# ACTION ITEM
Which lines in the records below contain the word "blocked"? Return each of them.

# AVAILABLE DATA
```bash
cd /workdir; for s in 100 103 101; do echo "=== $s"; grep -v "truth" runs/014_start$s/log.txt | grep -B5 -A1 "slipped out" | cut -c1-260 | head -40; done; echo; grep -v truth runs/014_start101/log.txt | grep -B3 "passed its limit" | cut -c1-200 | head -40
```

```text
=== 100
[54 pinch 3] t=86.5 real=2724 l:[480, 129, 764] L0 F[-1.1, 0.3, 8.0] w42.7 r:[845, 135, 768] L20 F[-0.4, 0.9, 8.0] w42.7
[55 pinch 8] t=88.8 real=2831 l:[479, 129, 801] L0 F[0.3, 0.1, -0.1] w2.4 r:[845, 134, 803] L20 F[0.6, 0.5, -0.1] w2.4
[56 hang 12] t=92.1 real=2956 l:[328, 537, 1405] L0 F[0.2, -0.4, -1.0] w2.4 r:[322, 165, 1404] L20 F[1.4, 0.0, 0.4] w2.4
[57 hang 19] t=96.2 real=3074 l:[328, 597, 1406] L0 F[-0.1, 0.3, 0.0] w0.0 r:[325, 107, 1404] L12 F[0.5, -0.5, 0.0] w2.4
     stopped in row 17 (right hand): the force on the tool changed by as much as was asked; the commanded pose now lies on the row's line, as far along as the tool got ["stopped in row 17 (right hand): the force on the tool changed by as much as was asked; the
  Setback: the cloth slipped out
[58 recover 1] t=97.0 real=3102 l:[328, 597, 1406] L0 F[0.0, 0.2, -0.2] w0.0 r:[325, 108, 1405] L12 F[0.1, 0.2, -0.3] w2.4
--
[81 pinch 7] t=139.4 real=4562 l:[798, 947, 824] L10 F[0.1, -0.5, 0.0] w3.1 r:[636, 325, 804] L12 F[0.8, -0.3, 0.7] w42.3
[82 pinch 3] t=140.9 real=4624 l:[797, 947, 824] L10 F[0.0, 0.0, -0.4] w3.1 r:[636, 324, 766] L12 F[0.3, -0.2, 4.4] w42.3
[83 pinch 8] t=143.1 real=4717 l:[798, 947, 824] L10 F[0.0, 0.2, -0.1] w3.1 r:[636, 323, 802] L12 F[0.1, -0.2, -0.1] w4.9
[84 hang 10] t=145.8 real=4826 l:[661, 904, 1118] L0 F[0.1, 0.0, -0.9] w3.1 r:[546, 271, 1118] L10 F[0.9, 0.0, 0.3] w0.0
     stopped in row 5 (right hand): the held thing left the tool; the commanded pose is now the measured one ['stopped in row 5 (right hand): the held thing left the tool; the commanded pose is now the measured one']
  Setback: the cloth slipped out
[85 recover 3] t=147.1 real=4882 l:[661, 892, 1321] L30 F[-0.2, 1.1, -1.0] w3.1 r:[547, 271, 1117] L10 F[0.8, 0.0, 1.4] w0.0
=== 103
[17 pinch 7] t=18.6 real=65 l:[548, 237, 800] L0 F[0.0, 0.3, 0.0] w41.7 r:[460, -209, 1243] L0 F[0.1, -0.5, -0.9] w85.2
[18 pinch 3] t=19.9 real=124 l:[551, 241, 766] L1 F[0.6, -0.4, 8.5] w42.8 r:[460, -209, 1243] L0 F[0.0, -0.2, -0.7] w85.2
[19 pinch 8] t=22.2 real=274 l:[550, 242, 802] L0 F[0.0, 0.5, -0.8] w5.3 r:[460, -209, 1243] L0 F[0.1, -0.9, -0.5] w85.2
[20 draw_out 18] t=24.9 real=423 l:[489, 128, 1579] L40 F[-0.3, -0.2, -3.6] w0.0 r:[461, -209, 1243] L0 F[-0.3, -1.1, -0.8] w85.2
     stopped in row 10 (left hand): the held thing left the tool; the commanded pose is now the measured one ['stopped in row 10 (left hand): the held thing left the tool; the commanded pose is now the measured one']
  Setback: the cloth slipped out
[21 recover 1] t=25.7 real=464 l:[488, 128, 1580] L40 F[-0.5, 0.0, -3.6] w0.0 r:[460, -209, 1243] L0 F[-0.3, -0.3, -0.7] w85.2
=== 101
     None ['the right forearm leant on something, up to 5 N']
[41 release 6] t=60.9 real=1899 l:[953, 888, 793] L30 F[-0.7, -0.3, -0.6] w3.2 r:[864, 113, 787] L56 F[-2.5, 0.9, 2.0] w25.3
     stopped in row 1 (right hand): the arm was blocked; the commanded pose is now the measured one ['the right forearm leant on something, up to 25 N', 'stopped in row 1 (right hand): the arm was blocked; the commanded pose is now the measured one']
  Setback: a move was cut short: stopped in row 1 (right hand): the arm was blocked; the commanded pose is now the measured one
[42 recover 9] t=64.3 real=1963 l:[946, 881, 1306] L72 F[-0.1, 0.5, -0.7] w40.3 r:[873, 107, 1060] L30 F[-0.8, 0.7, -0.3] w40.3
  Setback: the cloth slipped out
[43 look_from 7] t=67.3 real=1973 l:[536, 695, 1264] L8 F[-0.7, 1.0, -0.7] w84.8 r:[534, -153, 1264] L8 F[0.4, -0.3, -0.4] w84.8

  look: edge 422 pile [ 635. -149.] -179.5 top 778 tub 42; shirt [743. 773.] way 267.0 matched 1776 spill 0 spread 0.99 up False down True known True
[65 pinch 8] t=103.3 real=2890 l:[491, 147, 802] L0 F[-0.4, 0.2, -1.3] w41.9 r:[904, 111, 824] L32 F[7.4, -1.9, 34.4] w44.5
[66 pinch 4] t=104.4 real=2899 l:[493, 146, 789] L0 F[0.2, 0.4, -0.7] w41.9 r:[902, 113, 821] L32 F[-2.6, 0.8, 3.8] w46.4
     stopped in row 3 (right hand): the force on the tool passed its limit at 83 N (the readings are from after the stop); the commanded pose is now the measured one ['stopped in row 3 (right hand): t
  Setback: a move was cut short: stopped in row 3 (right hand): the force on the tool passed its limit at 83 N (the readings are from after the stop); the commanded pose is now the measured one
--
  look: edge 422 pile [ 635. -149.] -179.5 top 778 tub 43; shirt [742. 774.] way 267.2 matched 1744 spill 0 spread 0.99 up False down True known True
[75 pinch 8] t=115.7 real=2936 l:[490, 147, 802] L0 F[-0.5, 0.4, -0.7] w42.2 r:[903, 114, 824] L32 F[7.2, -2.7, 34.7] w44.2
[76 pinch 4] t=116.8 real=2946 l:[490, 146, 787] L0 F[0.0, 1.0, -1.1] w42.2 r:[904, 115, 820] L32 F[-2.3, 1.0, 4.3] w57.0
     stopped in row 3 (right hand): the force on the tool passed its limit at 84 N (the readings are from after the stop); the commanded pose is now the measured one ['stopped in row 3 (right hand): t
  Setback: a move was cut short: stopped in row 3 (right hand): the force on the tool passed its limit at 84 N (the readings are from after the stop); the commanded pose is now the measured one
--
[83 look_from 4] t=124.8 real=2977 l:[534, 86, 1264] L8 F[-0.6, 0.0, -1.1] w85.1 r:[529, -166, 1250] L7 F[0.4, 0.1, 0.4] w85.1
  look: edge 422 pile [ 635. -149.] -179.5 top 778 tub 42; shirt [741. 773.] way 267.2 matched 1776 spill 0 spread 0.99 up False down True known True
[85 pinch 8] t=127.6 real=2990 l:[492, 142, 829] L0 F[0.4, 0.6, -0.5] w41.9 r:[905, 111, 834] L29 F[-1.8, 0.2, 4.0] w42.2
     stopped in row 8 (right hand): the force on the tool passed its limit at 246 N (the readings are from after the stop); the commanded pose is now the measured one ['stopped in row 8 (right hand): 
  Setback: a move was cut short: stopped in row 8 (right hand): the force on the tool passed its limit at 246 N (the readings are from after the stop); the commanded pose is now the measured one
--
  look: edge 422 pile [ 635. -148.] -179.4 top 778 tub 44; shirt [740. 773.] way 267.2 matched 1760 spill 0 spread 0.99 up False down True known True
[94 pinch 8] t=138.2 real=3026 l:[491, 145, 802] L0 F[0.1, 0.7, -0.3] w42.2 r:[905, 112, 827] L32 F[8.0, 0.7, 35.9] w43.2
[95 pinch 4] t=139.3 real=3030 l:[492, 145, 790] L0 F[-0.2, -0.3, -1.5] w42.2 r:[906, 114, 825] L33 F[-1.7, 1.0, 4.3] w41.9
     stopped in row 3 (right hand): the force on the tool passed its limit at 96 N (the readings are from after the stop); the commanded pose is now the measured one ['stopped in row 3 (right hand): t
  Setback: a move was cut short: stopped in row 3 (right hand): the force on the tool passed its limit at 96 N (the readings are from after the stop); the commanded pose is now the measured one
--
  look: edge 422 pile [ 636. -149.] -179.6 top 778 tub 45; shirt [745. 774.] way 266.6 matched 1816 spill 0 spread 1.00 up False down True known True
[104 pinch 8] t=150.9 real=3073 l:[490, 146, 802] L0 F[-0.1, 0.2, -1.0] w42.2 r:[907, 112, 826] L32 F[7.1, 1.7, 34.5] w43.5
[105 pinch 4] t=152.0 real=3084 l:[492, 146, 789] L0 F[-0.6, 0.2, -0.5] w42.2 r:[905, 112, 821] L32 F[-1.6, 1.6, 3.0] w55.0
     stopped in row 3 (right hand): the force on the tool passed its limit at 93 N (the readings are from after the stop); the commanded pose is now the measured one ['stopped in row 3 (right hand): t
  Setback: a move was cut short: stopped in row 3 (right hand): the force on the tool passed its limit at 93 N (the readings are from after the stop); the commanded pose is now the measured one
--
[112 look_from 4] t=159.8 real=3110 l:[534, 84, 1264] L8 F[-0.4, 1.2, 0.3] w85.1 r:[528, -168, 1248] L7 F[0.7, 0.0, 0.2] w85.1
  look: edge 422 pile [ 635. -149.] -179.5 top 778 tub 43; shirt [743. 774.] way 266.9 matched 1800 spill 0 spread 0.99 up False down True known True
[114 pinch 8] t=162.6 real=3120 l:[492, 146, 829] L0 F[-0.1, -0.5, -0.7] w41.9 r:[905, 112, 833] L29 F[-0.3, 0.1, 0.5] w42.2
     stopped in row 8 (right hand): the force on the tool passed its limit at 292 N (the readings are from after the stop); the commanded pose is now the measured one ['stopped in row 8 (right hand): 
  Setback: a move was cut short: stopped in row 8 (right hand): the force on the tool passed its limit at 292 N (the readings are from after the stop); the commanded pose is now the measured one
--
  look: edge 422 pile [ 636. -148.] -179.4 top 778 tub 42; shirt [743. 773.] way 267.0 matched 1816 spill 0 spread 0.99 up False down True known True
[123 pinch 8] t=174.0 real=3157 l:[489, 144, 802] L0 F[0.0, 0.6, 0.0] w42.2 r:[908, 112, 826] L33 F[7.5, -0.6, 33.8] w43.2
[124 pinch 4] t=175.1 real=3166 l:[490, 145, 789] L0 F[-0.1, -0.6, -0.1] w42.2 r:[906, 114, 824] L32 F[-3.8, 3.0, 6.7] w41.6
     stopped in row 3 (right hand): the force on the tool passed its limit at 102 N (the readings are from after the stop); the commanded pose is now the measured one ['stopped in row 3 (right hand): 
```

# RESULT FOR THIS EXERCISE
     stopped in row 1 (right hand): the arm was blocked; the commanded pose is now the measured one ['the right forearm leant on something, up to 25 N', 'stopped in row 1 (right hand): the arm was blocked; the commanded pose is now the measured one']
  Setback: a move was cut short: stopped in row 1 (right hand): the arm was blocked; the commanded pose is now the measured one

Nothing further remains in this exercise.